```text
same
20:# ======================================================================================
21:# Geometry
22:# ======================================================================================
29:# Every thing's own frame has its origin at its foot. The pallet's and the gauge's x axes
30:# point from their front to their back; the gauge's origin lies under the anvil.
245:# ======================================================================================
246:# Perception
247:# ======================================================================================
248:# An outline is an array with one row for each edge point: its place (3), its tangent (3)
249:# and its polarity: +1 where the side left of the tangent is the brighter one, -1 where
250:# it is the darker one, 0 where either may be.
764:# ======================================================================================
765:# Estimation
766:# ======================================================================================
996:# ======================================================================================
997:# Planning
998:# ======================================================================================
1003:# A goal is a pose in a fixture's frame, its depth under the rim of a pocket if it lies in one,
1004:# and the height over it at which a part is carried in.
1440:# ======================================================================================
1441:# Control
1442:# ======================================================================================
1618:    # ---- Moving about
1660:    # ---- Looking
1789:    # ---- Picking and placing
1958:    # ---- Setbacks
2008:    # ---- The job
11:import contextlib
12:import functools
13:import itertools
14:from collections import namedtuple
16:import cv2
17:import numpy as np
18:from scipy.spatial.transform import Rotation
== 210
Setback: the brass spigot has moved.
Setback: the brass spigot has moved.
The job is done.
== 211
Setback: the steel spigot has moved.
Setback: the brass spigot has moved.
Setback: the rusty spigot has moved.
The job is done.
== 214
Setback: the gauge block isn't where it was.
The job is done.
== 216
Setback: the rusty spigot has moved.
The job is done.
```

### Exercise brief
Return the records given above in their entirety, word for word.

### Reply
```text
same
20:# ======================================================================================
21:# Geometry
22:# ======================================================================================
29:# Every thing's own frame has its origin at its foot. The pallet's and the gauge's x axes
30:# point from their front to their back; the gauge's origin lies under the anvil.
245:# ======================================================================================
246:# Perception
247:# ======================================================================================
248:# An outline is an array with one row for each edge point: its place (3), its tangent (3)
249:# and its polarity: +1 where the side left of the tangent is the brighter one, -1 where
250:# it is the darker one, 0 where either may be.
764:# ======================================================================================
765:# Estimation
766:# ======================================================================================
996:# ======================================================================================
997:# Planning
998:# ======================================================================================
1003:# A goal is a pose in a fixture's frame, its depth under the rim of a pocket if it lies in one,
1004:# and the height over it at which a part is carried in.
1440:# ======================================================================================
1441:# Control
1442:# ======================================================================================
1618:    # ---- Moving about
1660:    # ---- Looking
1789:    # ---- Picking and placing
1958:    # ---- Setbacks
2008:    # ---- The job
11:import contextlib
12:import functools
13:import itertools
14:from collections import namedtuple
16:import cv2
17:import numpy as np
18:from scipy.spatial.transform import Rotation
== 210
Setback: the brass spigot has moved.
Setback: the brass spigot has moved.
The job is done.
== 211
Setback: the steel spigot has moved.
Setback: the brass spigot has moved.
Setback: the rusty spigot has moved.
The job is done.
== 214
Setback: the gauge block isn't where it was.
The job is done.
== 216
Setback: the rusty spigot has moved.
The job is done.
```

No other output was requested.